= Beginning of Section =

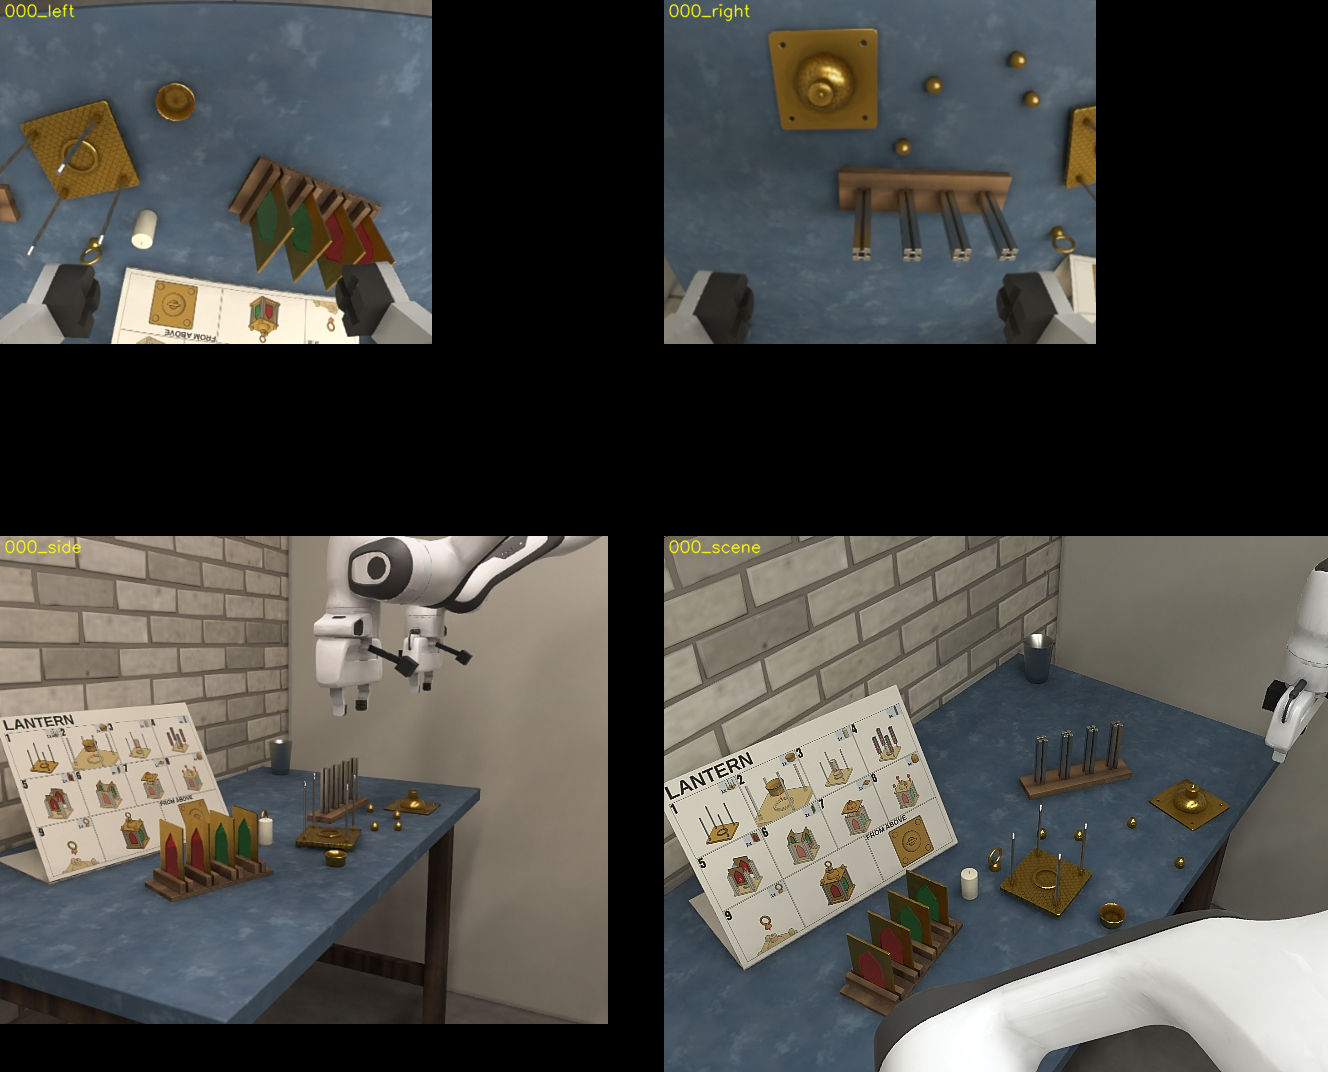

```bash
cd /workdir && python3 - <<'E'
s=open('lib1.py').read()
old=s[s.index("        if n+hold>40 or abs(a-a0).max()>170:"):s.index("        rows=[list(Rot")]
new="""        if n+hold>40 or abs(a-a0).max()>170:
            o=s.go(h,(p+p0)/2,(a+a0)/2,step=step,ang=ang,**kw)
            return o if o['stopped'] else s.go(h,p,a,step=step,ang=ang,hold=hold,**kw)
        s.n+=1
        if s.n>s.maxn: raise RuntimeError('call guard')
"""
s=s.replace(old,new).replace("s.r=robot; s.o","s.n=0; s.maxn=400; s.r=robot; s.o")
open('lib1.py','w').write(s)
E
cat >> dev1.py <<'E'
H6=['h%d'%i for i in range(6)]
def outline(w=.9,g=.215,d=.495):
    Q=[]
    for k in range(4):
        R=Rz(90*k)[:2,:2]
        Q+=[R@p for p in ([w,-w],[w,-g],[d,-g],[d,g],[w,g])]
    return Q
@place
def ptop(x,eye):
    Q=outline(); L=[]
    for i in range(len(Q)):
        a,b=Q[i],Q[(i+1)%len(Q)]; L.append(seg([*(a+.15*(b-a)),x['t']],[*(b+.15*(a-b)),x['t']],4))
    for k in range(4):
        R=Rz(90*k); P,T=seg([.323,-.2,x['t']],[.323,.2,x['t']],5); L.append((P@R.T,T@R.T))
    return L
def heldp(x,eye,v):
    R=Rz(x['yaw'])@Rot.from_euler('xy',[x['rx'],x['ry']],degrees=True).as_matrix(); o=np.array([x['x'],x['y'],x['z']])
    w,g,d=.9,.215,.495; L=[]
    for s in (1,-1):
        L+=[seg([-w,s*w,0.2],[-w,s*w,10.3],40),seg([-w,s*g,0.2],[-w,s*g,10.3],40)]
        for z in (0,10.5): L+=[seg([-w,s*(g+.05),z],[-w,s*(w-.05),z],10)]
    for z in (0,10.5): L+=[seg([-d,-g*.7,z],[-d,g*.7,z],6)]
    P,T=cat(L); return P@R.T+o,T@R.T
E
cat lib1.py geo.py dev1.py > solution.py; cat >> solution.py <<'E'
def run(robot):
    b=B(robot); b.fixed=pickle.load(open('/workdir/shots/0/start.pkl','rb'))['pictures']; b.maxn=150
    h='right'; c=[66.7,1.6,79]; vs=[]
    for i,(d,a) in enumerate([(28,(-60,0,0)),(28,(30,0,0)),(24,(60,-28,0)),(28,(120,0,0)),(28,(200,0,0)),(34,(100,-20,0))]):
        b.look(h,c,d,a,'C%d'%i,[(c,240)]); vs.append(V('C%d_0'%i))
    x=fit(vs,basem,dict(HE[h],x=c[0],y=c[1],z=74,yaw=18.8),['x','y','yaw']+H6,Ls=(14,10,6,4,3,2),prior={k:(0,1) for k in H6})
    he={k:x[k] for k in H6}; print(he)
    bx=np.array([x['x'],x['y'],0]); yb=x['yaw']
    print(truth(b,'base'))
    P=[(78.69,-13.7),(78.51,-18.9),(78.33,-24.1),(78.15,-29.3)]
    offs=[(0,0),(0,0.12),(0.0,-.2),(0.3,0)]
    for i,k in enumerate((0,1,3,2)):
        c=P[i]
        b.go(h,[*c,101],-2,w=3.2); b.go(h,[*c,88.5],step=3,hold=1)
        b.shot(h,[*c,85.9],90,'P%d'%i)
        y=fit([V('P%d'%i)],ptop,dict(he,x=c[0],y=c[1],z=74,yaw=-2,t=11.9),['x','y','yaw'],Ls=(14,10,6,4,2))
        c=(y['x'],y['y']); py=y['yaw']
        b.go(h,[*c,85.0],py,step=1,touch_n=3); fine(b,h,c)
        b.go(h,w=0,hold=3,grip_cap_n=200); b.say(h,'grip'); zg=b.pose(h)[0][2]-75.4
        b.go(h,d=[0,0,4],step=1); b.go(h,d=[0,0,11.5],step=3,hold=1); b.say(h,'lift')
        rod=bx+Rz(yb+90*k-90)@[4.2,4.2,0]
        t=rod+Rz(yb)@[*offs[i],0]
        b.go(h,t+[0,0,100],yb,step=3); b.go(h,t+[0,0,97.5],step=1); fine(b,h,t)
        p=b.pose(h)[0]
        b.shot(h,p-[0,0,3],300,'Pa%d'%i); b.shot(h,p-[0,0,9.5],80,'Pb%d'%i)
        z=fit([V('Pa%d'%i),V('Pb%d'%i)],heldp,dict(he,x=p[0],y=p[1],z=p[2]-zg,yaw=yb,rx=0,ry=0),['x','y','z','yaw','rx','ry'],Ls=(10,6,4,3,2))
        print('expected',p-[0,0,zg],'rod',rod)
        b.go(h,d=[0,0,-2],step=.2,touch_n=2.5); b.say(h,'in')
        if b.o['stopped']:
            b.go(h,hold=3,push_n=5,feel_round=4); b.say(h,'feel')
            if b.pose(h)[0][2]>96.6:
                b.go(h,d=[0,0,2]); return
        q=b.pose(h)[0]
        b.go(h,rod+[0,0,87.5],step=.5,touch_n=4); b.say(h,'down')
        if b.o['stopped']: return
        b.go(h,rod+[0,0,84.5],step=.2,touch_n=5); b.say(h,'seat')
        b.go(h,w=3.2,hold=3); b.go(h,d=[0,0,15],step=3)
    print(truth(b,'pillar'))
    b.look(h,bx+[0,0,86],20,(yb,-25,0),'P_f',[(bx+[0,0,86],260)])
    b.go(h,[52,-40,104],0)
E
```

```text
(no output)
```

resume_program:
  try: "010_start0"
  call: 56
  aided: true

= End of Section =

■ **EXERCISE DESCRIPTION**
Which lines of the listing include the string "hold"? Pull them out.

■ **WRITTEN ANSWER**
old=s[s.index("        if n+hold>40 or abs(a-a0).max()>170:"):s.index("        rows=[list(Rot")]
new="""        if n+hold>40 or abs(a-a0).max()>170:
            return o if o['stopped'] else s.go(h,p,a,step=step,ang=ang,hold=hold,**kw)
        b.go(h,[*c,101],-2,w=3.2); b.go(h,[*c,88.5],step=3,hold=1)
        b.go(h,w=0,hold=3,grip_cap_n=200); b.say(h,'grip'); zg=b.pose(h)[0][2]-75.4
        b.go(h,d=[0,0,4],step=1); b.go(h,d=[0,0,11.5],step=3,hold=1); b.say(h,'lift')
            b.go(h,hold=3,push_n=5,feel_round=4); b.say(h,'feel')
        b.go(h,w=3.2,hold=3); b.go(h,d=[0,0,15],step=3)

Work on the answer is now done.